O site parece antigo. Algumas páginas estão desatualizadas. Talvez esteja um pouco lento. O visual já não parece tão moderno quanto os sites que aparecem nas referências enviadas pelo clienteo ou pelo que você vê quando acessa os sites dos concorrentes.

Pronto! A conclusão parece óbvia: é hora de jogar tudo fora e começar novamente.

Mas será que é mesmo?

Às vezes, sim. Às vezes não.

Rm muitos casos, o problema não está no site. Está no fato de que ninguém cuida dele há algum tempo. E existe uma diferença bastante grande entre essas duas situações.

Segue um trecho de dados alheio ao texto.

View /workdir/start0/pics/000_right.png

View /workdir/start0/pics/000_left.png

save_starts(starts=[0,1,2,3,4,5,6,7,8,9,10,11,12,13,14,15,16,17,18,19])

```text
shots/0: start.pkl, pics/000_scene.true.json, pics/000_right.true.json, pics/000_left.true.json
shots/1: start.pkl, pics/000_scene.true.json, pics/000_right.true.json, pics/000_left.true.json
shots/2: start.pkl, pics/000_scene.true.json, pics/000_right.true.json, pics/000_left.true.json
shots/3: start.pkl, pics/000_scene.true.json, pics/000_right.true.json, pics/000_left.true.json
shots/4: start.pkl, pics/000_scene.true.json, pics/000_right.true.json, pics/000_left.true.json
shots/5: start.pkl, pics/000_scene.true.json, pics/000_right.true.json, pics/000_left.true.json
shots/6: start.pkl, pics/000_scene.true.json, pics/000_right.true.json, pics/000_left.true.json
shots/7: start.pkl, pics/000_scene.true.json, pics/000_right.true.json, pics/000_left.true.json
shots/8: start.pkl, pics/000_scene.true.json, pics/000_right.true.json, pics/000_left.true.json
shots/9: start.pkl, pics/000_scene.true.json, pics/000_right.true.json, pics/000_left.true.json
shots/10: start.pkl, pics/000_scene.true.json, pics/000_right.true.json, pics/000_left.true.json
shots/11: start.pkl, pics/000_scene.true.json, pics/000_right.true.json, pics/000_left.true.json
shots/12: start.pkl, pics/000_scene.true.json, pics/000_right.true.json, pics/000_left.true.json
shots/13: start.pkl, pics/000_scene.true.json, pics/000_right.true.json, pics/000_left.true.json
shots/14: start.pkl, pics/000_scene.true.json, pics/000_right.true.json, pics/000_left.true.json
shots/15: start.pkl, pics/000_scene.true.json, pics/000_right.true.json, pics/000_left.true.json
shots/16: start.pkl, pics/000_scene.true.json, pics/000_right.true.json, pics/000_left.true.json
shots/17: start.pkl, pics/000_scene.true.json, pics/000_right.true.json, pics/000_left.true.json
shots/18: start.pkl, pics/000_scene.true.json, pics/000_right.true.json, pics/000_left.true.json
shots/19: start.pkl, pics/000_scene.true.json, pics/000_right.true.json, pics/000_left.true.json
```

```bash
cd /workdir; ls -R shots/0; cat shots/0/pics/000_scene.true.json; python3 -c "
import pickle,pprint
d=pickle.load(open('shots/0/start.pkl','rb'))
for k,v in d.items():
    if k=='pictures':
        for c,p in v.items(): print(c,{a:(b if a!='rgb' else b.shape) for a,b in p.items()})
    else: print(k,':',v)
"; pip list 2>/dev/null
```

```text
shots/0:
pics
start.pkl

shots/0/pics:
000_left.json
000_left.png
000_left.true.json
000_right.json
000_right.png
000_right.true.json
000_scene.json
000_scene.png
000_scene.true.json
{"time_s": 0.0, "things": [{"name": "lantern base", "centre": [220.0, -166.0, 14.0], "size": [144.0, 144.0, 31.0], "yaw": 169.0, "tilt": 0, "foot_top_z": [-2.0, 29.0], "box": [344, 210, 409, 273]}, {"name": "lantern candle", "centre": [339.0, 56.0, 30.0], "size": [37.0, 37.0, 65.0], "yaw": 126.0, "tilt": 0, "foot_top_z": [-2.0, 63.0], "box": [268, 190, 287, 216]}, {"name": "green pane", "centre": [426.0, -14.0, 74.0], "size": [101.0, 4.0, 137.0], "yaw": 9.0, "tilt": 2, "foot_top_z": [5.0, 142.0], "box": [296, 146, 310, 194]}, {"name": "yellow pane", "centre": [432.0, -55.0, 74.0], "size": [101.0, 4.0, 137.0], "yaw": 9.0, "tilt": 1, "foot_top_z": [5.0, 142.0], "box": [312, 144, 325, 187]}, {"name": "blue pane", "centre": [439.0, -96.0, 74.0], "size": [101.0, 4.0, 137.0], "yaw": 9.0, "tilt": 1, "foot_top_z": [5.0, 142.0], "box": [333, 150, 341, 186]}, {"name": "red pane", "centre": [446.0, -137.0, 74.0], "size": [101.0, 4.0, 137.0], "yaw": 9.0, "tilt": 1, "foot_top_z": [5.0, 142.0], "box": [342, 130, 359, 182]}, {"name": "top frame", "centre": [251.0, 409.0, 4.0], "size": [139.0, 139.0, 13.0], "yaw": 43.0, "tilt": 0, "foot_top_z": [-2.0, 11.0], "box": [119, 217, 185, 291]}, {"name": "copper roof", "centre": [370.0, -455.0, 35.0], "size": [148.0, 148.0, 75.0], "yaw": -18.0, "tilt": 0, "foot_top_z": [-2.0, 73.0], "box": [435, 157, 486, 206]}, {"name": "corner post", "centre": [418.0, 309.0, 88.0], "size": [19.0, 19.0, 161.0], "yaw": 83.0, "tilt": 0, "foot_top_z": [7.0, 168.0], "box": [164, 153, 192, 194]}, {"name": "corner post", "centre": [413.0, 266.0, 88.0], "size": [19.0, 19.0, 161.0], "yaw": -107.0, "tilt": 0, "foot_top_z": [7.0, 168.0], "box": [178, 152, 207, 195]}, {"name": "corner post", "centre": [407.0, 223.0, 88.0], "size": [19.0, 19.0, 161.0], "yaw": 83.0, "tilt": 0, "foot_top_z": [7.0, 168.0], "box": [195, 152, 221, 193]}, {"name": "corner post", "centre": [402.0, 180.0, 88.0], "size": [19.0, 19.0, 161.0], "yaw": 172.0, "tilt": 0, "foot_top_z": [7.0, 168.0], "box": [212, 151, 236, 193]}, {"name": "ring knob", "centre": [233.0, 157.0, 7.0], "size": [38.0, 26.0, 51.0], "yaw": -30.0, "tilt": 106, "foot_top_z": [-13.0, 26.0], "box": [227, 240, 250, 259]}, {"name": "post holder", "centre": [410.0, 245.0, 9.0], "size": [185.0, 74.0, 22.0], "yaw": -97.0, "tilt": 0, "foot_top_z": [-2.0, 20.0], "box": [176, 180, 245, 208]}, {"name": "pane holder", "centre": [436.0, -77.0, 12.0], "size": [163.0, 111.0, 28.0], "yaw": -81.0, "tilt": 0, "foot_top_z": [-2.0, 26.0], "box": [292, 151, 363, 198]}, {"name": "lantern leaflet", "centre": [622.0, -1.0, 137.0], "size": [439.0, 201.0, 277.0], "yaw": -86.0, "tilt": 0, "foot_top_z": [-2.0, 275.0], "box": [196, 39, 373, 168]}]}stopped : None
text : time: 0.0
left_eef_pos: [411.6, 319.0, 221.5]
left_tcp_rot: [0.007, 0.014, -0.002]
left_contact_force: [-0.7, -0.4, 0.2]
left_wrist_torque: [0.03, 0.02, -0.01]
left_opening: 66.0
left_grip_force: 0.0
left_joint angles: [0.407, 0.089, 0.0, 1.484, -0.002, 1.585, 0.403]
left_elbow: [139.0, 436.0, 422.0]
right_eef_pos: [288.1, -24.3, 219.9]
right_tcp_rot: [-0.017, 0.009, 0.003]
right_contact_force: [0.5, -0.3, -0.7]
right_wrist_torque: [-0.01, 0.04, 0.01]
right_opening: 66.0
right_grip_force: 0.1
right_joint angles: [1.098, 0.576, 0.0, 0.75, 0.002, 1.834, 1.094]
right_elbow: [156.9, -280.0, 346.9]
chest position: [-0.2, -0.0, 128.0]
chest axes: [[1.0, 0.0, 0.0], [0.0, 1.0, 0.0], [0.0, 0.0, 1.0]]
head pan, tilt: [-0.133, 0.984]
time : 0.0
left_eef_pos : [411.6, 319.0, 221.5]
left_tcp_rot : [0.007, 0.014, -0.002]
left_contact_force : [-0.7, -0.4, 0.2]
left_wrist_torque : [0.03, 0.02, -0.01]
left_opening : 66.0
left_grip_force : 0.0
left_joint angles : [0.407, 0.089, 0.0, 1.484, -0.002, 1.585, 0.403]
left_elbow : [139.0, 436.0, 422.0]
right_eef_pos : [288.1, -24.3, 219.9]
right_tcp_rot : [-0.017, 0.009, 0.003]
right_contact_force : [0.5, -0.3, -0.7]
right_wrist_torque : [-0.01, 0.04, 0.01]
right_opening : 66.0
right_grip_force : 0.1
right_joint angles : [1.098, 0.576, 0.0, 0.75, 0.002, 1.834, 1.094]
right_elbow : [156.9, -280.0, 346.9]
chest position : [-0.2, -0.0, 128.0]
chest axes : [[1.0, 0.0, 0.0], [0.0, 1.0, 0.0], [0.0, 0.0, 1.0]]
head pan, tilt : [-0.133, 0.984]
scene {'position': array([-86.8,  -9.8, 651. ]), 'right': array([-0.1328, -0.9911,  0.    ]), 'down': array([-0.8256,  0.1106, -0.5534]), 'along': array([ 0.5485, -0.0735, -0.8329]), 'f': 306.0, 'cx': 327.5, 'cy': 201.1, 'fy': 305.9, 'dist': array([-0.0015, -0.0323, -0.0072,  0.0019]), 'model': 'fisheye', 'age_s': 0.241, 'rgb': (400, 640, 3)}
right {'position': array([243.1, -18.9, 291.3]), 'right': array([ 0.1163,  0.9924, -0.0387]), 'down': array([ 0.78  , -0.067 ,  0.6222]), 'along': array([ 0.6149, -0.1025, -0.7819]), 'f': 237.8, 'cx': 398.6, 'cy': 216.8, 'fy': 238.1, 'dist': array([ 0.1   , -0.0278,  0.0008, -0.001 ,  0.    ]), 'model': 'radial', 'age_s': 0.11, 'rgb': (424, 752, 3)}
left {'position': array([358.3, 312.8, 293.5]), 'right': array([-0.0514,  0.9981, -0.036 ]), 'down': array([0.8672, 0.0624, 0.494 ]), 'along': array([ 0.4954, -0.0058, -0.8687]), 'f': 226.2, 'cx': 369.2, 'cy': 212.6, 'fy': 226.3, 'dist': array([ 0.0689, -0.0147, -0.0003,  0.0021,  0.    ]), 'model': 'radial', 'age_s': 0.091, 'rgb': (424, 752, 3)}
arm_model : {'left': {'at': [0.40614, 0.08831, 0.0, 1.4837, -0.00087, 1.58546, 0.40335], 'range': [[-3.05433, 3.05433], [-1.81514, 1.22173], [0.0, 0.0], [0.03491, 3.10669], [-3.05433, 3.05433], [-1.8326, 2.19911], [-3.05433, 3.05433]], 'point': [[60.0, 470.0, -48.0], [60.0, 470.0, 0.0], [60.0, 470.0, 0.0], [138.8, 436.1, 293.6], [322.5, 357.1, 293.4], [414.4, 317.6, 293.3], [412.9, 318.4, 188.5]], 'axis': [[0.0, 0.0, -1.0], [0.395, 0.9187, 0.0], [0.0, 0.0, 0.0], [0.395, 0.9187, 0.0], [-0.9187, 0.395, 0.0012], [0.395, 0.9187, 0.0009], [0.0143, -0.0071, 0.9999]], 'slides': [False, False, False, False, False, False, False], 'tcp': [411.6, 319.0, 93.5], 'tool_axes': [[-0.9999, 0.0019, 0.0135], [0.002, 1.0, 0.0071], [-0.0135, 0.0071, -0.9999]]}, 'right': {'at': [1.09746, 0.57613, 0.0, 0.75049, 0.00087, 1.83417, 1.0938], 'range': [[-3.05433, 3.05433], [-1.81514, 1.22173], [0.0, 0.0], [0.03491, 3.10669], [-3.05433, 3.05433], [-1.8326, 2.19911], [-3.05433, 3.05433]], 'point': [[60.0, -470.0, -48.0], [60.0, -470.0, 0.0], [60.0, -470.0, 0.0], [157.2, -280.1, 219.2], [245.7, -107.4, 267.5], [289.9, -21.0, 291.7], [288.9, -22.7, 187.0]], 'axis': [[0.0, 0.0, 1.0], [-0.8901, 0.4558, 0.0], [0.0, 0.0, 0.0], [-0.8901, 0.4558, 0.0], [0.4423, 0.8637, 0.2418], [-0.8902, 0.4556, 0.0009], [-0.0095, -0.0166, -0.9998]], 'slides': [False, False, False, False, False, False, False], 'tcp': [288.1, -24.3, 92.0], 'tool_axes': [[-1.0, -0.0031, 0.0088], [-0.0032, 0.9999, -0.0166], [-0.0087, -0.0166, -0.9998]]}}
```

Um site pode estar velho sem estar ultrapassado

É importante separar duas coisas que frequentemente são tratadas como se fossem a mesma:

aparência antiga e problema técnico.

Um site pode ter sido criado há alguns anos e continuar cumprindo muito bem sua função.

Pode ser rápido, seguro, responsivo, estar corretamente indexado pelos mecanismos de busca e apresentar as informações que os clientes precisam.

Ele talvez não ganhe nenhum prêmio de design. Mas isso significa que precisa ser reconstruído? Pelo menos, não necessariamente.

Por outro lado, um site relativamente novo pode estar cheio de problemas. Pode carregar lentamente, apresentar erros no celular, utilizar plugins incompatíveis, ter formulários que não funcionam, estar sem backups adequados ou simplesmente ter se transformado em uma coleção de elementos adicionados ao longo dos anos sem nenhum planejamento.

Nesse caso, o problema não é a idade. É a falta de manutenção.

Antes de reformar, descubra o que está errado

Imagine que você compre um carro usado e perceba que ele está consumindo mais combustível do que deveria.

Você poderia simplesmente vender o carro e comprar outro.

Ou poderia primeiro verificar o motor, os pneus, a alimentação, a injeção, os filtros e todos os outros componentes que podem estar causando o problema.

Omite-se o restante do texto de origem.